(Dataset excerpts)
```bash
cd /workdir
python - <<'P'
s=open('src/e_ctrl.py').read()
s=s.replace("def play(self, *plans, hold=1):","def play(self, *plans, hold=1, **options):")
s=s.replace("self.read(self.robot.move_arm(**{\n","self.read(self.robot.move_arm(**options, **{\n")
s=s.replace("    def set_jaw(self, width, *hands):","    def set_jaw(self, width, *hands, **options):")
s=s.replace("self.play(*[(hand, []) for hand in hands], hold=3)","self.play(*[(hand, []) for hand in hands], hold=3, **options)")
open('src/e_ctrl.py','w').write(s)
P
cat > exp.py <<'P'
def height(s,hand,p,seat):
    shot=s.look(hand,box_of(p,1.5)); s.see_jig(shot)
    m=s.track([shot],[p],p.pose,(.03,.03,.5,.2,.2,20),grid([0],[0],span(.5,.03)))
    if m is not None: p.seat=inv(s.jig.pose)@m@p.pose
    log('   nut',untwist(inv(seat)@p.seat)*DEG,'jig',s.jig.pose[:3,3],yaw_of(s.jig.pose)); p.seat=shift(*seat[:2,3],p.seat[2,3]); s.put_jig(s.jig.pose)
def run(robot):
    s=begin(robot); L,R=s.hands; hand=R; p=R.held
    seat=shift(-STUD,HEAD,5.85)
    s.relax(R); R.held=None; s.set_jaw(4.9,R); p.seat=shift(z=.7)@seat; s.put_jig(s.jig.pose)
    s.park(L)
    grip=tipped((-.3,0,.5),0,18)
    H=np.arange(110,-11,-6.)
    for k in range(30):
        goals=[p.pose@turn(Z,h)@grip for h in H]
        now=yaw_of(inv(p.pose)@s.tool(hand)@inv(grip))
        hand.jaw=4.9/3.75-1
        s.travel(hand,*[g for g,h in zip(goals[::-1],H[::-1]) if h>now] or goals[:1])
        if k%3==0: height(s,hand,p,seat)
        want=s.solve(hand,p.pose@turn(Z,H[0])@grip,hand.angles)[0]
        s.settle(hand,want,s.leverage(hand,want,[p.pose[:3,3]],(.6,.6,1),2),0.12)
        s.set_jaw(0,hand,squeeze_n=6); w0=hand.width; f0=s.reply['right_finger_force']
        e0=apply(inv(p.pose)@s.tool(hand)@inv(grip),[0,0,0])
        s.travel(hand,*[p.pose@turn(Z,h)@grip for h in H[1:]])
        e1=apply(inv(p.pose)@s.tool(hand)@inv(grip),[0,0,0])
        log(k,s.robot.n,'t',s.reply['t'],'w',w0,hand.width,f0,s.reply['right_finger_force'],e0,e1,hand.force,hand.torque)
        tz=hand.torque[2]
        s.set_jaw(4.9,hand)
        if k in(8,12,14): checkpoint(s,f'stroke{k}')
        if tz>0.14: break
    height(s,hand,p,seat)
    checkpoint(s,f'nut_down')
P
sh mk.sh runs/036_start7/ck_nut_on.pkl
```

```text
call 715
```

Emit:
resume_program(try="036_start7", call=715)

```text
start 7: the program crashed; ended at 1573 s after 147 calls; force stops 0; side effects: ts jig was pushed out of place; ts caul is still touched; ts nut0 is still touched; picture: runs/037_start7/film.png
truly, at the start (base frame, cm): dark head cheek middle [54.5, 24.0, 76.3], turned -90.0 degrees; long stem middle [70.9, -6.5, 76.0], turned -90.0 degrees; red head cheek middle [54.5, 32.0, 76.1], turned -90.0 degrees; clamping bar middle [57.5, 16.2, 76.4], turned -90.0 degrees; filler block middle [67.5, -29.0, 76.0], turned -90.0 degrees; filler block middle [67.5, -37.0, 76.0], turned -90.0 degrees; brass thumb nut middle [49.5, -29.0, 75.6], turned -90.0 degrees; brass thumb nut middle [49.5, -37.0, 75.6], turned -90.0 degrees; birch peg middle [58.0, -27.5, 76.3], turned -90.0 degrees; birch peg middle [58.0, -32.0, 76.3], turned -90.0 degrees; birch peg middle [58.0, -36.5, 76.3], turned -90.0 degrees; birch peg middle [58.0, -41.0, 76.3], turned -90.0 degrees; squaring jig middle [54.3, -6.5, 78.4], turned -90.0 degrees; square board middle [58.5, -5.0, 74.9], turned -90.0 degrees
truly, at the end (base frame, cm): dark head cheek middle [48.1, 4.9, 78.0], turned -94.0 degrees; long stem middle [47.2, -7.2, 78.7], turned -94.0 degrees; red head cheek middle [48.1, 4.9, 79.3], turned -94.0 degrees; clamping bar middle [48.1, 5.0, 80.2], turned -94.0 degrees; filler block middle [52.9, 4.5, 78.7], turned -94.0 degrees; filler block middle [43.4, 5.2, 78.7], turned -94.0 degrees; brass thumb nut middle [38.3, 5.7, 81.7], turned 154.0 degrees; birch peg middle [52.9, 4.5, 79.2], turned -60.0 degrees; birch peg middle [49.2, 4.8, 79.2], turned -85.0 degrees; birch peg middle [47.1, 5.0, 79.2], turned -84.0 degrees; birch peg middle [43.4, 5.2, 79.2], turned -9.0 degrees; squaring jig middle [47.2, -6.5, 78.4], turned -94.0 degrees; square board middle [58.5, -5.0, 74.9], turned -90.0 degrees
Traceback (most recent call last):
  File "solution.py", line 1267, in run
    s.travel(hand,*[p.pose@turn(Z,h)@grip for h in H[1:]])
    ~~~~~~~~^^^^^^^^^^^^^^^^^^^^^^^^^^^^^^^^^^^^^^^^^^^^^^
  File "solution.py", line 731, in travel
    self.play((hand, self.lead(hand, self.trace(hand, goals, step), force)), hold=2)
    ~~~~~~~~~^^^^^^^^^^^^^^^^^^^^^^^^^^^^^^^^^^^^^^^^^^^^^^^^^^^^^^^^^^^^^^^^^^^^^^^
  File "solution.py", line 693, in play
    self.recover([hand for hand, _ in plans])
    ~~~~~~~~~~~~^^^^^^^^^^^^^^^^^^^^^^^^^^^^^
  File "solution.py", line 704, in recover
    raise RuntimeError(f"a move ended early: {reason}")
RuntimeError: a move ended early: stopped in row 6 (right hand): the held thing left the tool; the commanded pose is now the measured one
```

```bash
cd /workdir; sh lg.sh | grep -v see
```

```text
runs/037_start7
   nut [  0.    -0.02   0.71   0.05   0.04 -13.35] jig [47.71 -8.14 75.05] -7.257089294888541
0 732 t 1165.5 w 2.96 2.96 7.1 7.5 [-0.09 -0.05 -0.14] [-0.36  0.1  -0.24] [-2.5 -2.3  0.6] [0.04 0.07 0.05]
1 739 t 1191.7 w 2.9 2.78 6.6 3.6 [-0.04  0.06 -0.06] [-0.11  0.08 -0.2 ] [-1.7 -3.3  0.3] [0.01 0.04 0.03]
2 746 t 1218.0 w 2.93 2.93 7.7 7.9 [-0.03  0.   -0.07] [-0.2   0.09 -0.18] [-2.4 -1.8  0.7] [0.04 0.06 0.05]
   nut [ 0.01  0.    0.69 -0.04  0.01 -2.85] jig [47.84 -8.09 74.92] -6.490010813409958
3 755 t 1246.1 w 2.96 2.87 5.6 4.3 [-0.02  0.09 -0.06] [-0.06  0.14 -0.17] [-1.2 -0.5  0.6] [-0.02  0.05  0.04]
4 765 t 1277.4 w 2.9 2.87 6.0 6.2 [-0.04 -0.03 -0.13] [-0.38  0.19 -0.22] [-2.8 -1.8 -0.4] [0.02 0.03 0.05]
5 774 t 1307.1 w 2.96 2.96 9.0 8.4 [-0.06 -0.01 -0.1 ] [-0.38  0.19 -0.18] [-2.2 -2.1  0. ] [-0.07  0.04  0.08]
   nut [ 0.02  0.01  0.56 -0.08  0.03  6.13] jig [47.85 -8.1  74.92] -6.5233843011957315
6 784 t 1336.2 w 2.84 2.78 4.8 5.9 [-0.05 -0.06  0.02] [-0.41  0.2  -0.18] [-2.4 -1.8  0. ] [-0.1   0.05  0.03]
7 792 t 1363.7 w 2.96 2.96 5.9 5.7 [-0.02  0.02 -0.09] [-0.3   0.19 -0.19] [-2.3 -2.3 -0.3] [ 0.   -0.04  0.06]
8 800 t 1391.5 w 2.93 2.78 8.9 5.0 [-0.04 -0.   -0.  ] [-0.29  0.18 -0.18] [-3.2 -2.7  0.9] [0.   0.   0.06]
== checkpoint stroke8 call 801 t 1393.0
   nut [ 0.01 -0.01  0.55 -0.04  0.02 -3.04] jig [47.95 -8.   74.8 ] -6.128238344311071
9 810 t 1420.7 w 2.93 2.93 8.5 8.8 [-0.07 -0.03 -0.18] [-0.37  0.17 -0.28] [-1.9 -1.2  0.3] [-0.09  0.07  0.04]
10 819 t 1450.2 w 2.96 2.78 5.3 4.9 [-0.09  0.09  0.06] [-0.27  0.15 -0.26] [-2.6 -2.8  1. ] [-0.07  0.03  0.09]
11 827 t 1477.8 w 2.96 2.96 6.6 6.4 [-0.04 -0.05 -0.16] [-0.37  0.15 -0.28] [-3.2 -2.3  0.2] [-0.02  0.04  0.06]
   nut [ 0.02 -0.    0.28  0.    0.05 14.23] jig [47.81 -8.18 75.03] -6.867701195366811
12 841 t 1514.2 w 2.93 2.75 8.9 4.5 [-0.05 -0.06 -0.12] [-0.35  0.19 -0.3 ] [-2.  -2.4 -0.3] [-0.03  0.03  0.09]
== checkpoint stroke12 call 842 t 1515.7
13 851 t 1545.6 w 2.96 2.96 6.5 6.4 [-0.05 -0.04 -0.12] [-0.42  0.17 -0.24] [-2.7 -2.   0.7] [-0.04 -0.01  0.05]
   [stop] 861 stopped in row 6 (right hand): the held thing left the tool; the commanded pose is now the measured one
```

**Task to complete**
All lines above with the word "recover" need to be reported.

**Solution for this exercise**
    self.recover([hand for hand, _ in plans])
  File "solution.py", line 704, in recover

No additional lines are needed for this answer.